5. Network With Dates Who Didn’t Work Out
This may seem like strange advice, but according to marriage and family therapist Dana McNeil, the more you expand your social circle, the more likely it is you’ll meet someone.
“If you and a date don’t work out having a love match, but you really like the person and their character, there is no reason you can’t help each other to network your perspective groups of friends or family members,” she says. “If you are both able to be mature and acknowledge that a love connection isn’t happening for the two of you, why not put your collective network to good use and consider if there is someone that either of you knows who might be a good match?”
6. Ask People in Your Life to Set You Up
“It is very likely the people you admire and genuinely care for in your world hang out with and have a close relationship with other admirable and quality people who may also be looking for a new love,” says McNeil. “Letting your network (co-workers, neighbours, colleagues, etc.) know you are open to and interested in meeting some new people this year is just reinforcing your efforts with help from a community who probably has your back, and wants to help you find the best match.”
7. Leave Selfies and Filters in 2019
Speaking of online dating profiles, start putting your true self out there in 2020.

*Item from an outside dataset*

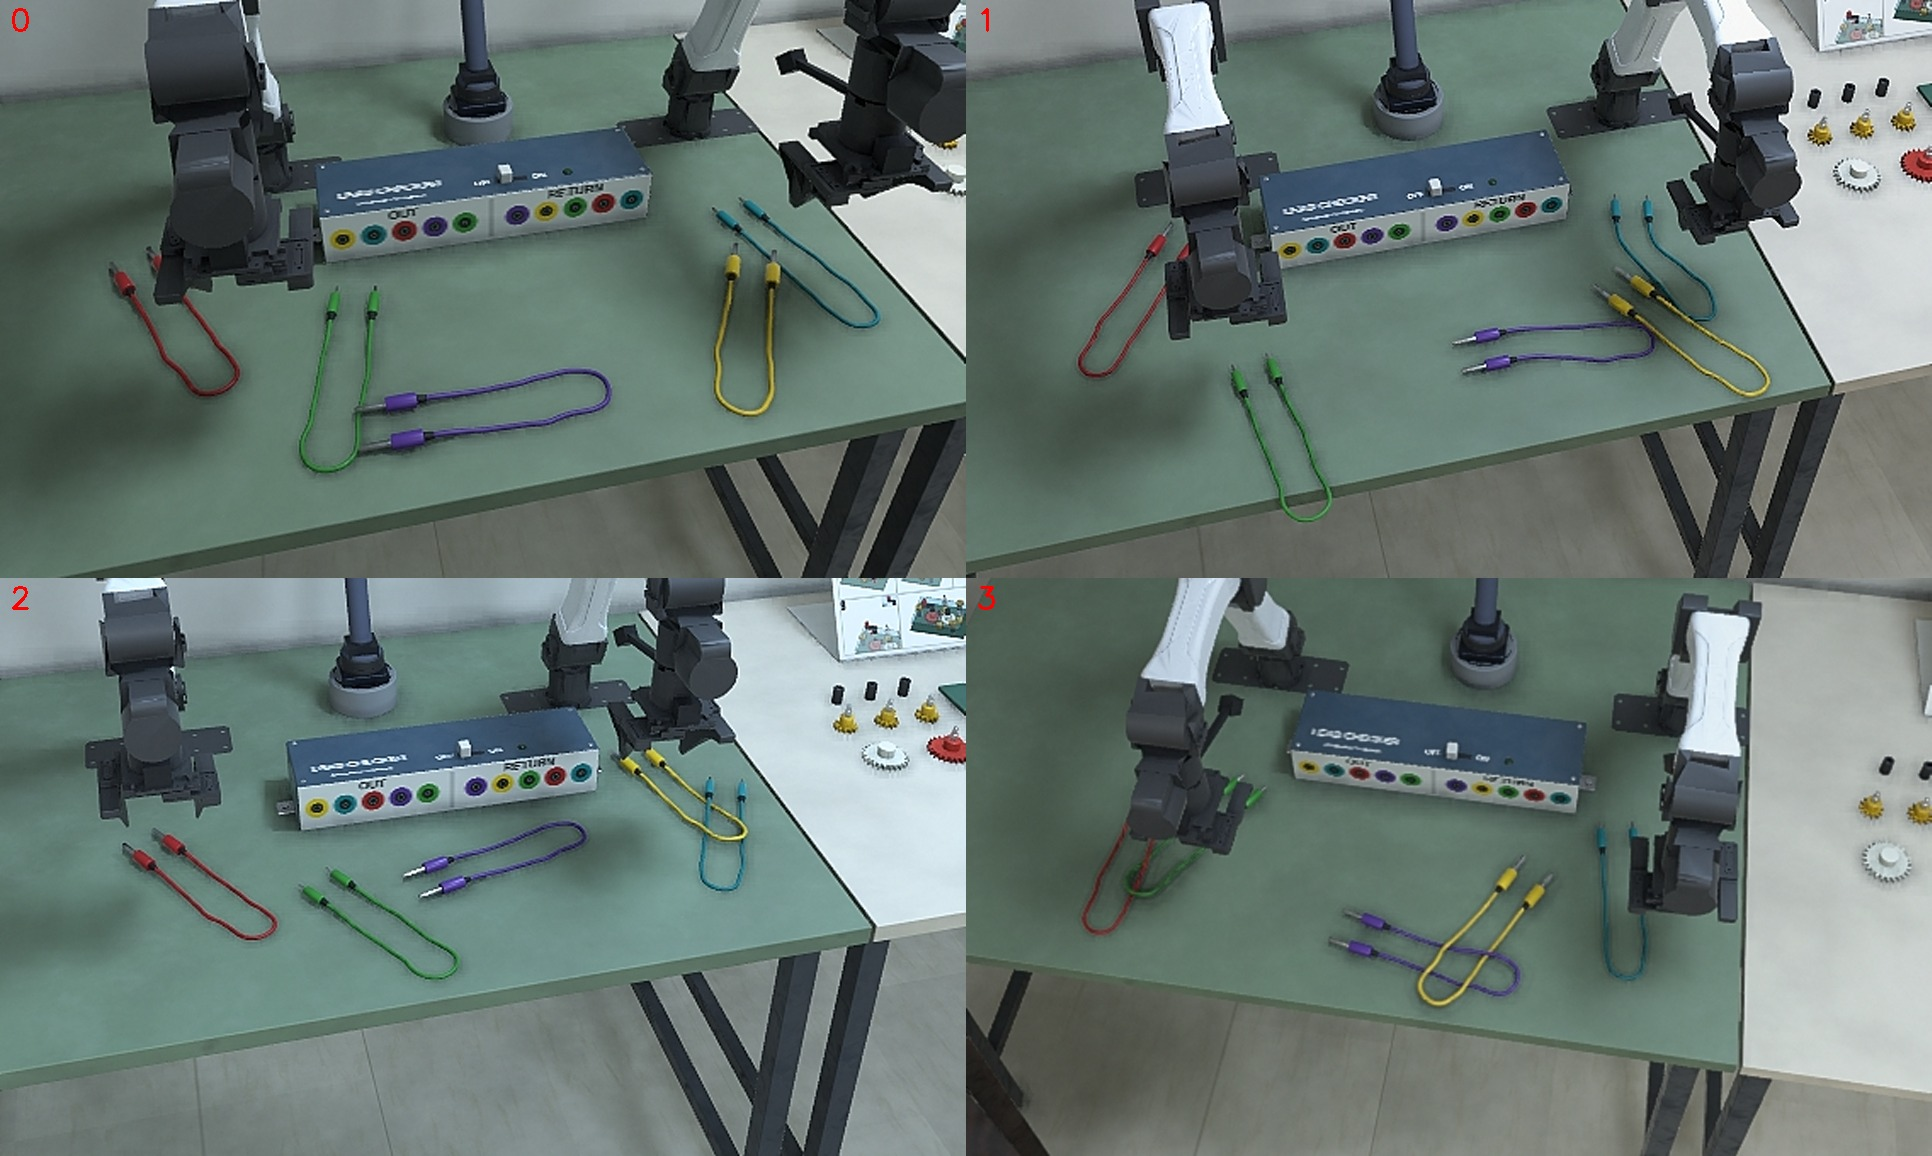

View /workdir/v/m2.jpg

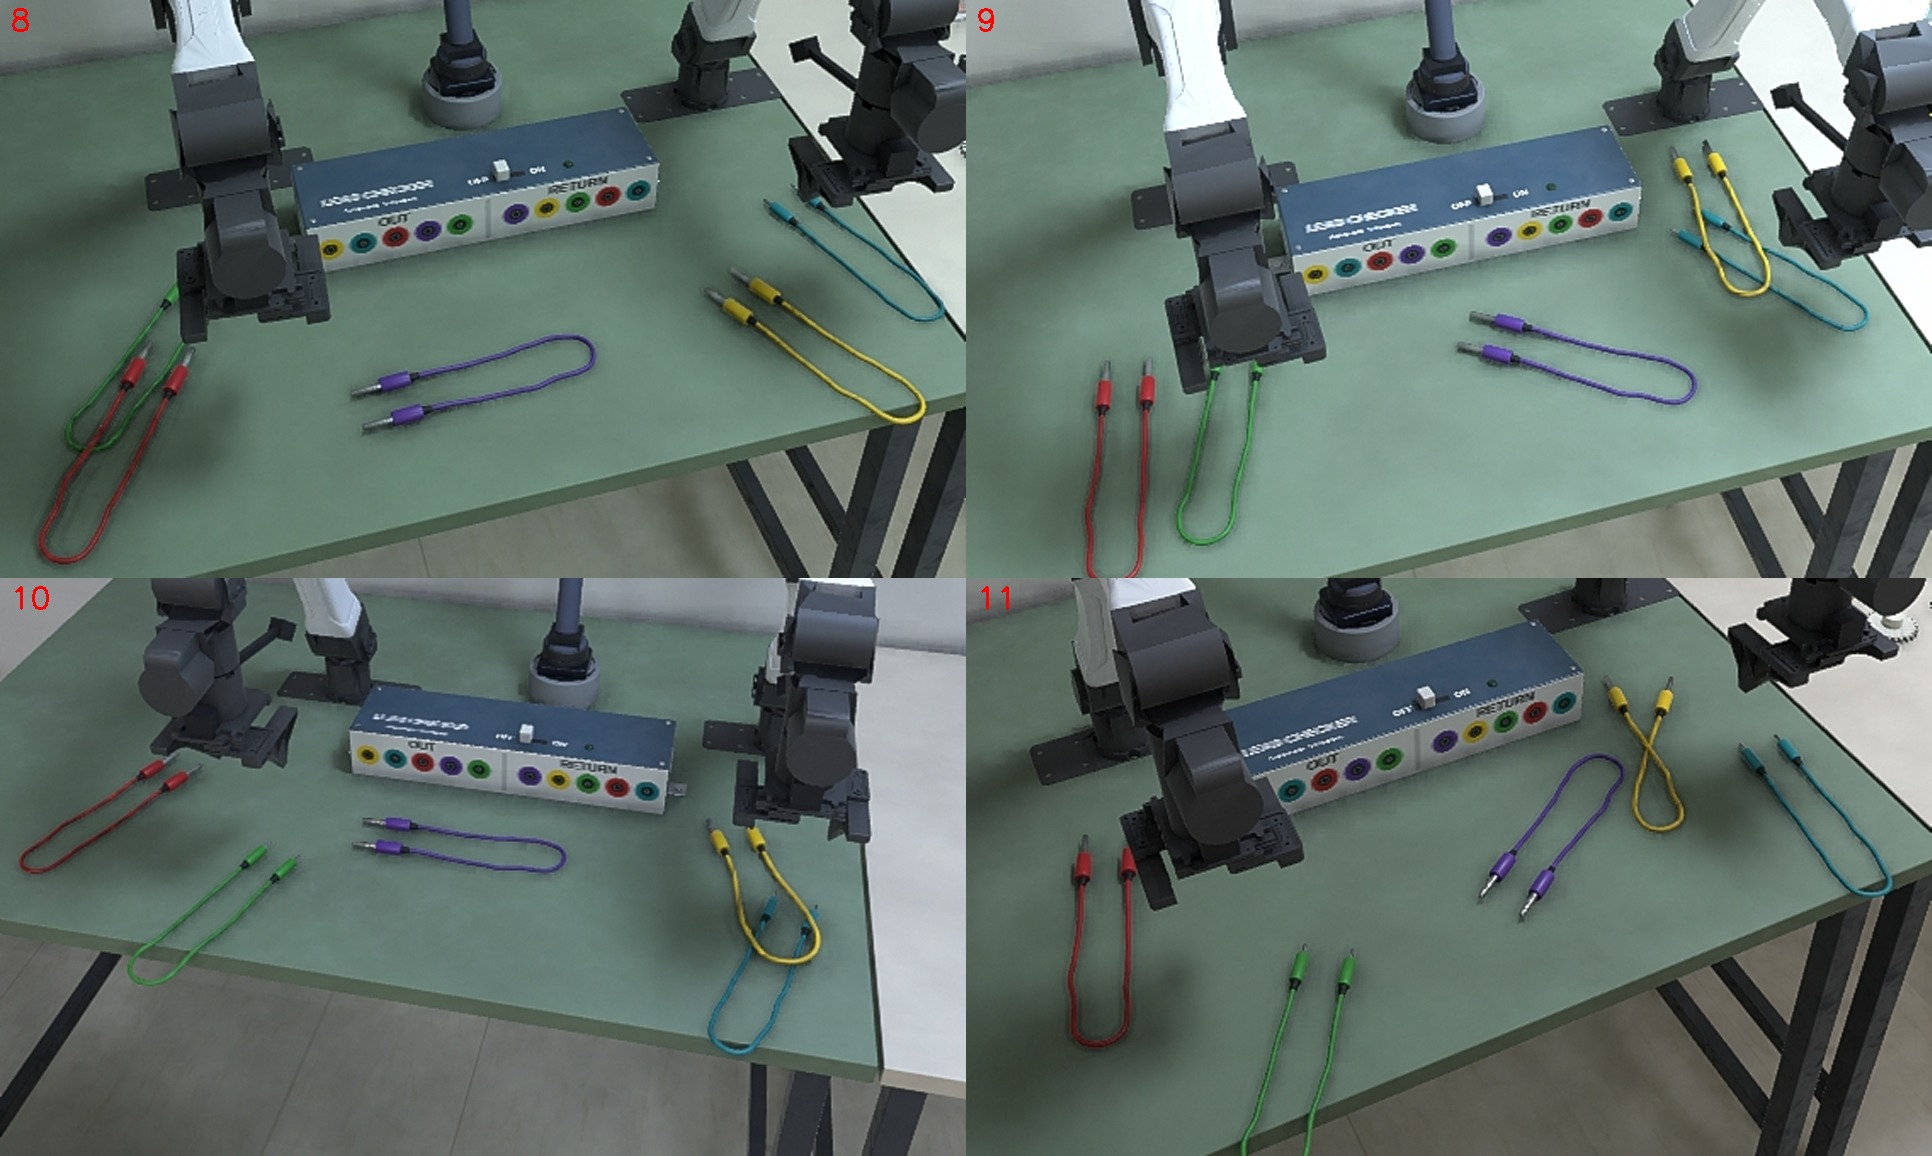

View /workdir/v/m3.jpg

“Dating profiles that are filled with selfies make that person look like they have no social life, or like they love themselves more than anyone else ever could,” says dating profile writer Eric Resnick. “You don’t need a ton of group shots in your profile, but have your friend’s take some pics for you. You are going to have a much more natural smile when you are relaxing with your friends than when you are trying to look at the screen with one eye and at the lens with the other.”
8. Don’t Just “Spray and Pray” Online Dating Messages
Sending out the same message to hundreds of potential matches online may make your inbox more full, but if you’re serious about finding love this year, Resnick says to go for quality over quantity.
“Don’t message a woman unless there’s some evidence in her profile that she’s looking for someone like you,” he says.
9. Don’t Be Afraid to Get Off the Wheel
Dating apps can be great tools to help you find love, but they can also burn you out. If it’s too much to handle, it’s alright if you want to take a breather.
“Online dating should not be a part-time job,” says Resnick. “If you’re spending more than 20 minutes of your day on it in 2019, it’s time to limit yourself in 2020. FOMO isn’t real here, but burnout is. The people you don’t see today will still be there tomorrow, but your will to find them might not be.”
10. Know What You Value
What actually matters to you in a relationship? Getting clear on what you value most in a potential partner will help make it clear when you’ve found the right one for you.
“When you are unsure what matters to you in a relationship, it can be easy to be swayed purely by chemistry rather than an actual character traits connection,” says Cook. “Does your ideal life include adventure, safety, achievement, connection, creativity? From this, you can begin identifying what matters most to you.”